Some months ago I've read the following comment by steffahn and I think a generalized &mut T
could be viable.
So here's my very first Pre-RFC based on that idea:
Summary
Generalize &mut
with a second, optional lifetime to allow opt-in downgradeable borrows.
Motivation
Currently coercing or reborrowing a &mut
as an immutable reference always extends the unique borrow to the lifetime of the resulting reference.
When interior mutability is involved, this behavior is neccessary for correctness (e.g. for Cell::as_mut
and Mutex::as_mut
to be sound),
but in other cases relaxing the borrow to a shared one might be perfectly safe.
This proposal allows get-or-insert functions and similar patterns that need an unique borrow for a short time inside the function body but want to return an immutable, shared reference.
Guide-level explanation
With this proposal, mutable references can have separately tracked "borrow" and "uniqueness" lifetimes.
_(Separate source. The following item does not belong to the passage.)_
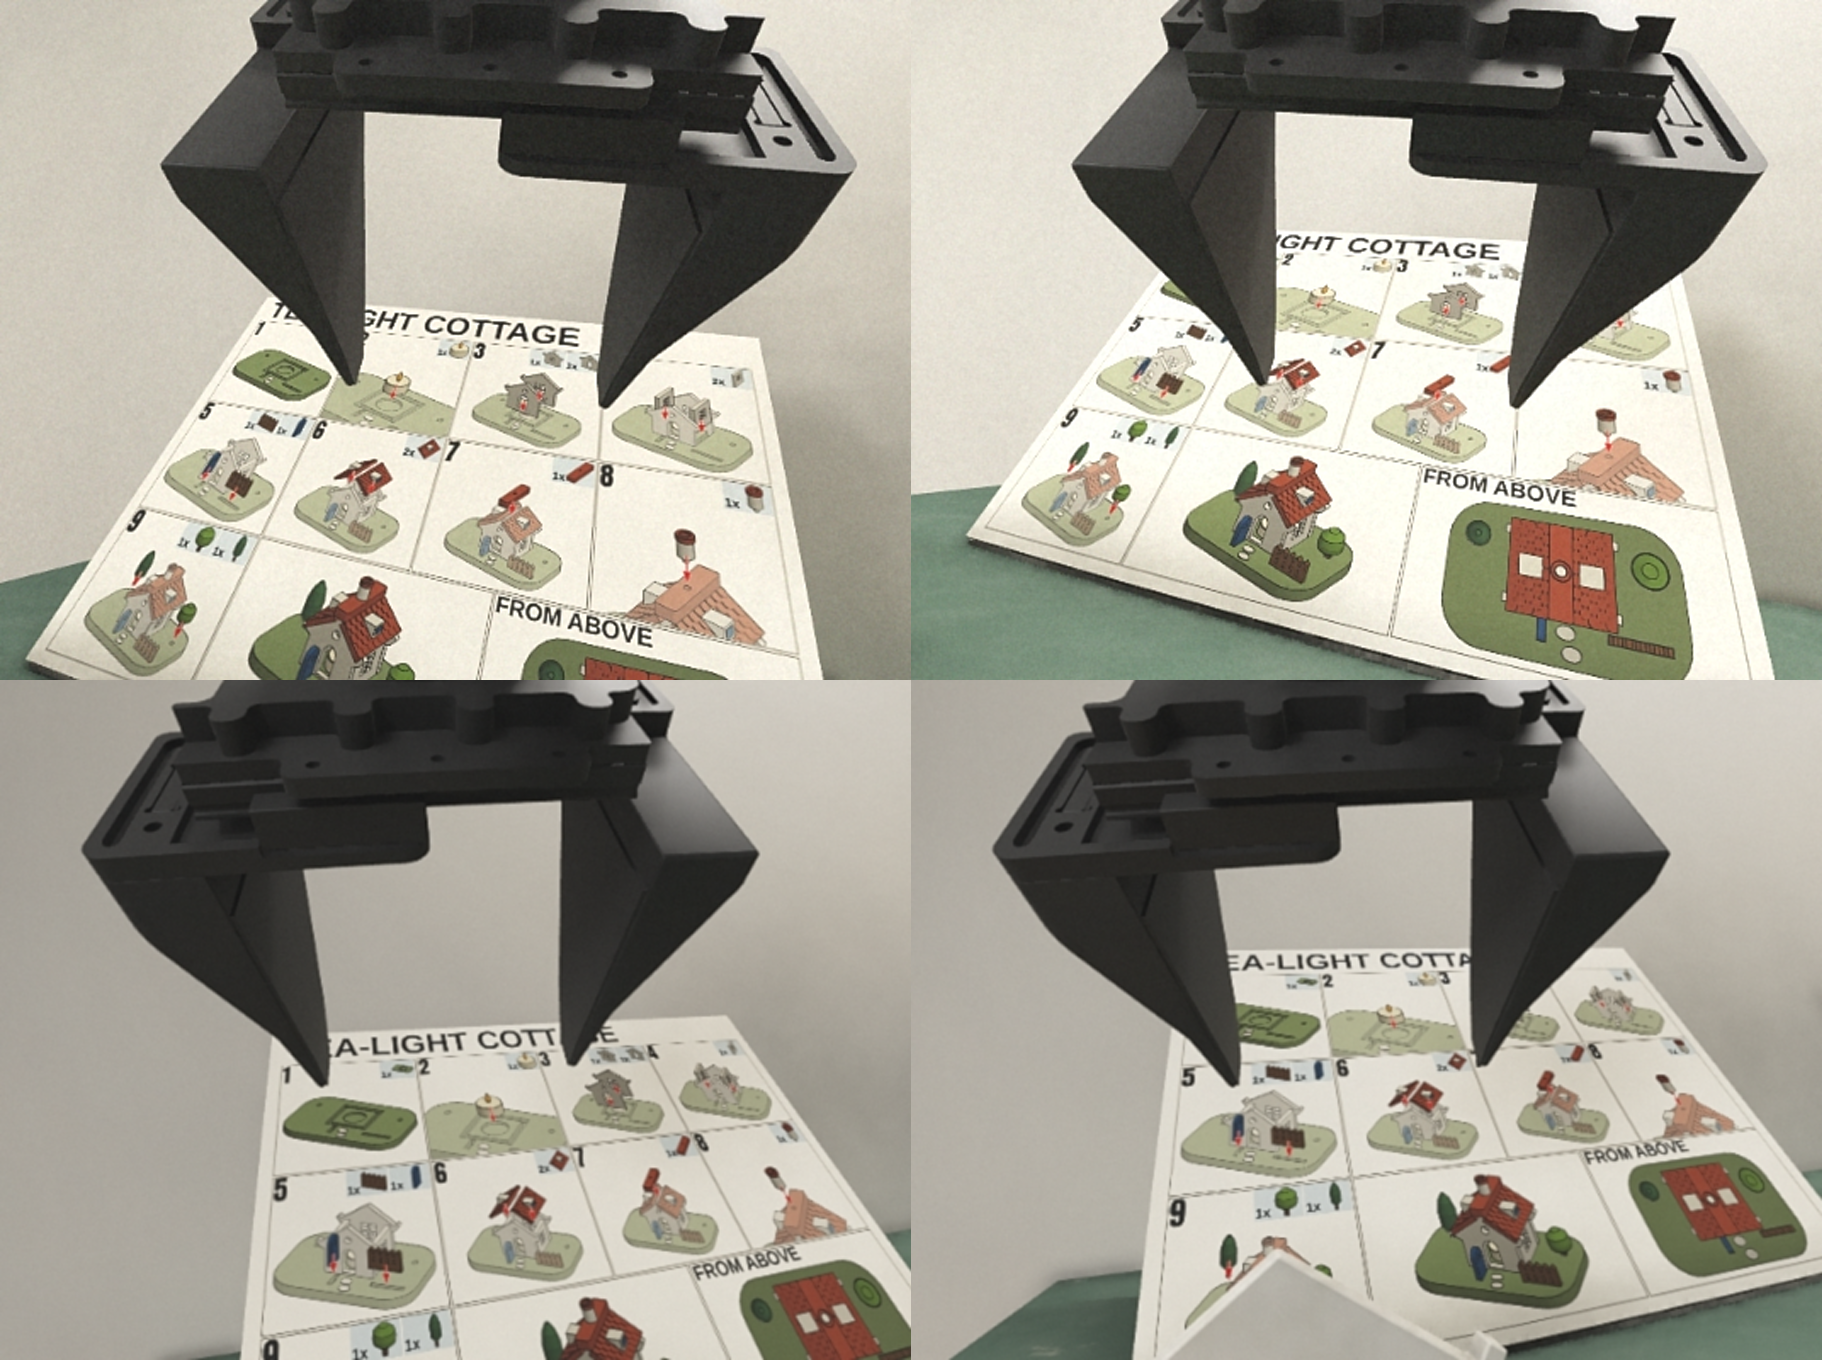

If not further restricted, unique borrows created from mutable references can downgrade to shared borrows if they are only used immutably after some point:
fn main() {
let mut x: i32 = 42;
let a = &mut x; // type inferred as &'_ mut<'_> i32
a += 1;
// `a` is only coerced/reborrowed immutably after this point, so
// it can be downgraded and only the uniqueness lifetime ends here.
let b = &x;
println!("{}", a == b);
}
The separate tracking is opt-in outside function bodies, e.g. in function signatures. The borrows from mutable references stay unique, even if the references are coerced to shared references. Only if a second lifetime parameter is added (e.g. &'ref mut<'uniq>
) they can be downgraded.
E.g. the following code fails:
#[derive(Default)]
struct Cache(std::collections::HashMap<u64, String>);
impl Cache {
fn get(&self, key: u64) -> Option<&str> {
self.0.get(key)
}
fn get_or_insert(&mut self, key: u64, default: impl FnOnce() -> String) -> &str {
self.0.entry(key).or_insert_with(default)
}
}
fn main() {
let mut cache = Cache::default();
let a = cache.get_or_insert(1, || "foo".into());
let b = cache.get(1);
// ^ Error: cannot borrow `cache` as immutable because it is also borrowed as mutable
println!("{a}, {b}");
}
With downgradeable borrows, the code can compile by adding the second lifetime parameter and specifying that the return value of get_or_insert
only uses the borrow lifetime:
fn get_or_insert<'a>(&'a mut<'_> self, key: u64, default: impl FnOnce() -> String) -> &'a str {
self.0.entry(key).or_insert_with(default)
}
Where it's neccessary for soundness, the borrows can't be downgraded, as the function signatures of e.g. Cell::get_mut()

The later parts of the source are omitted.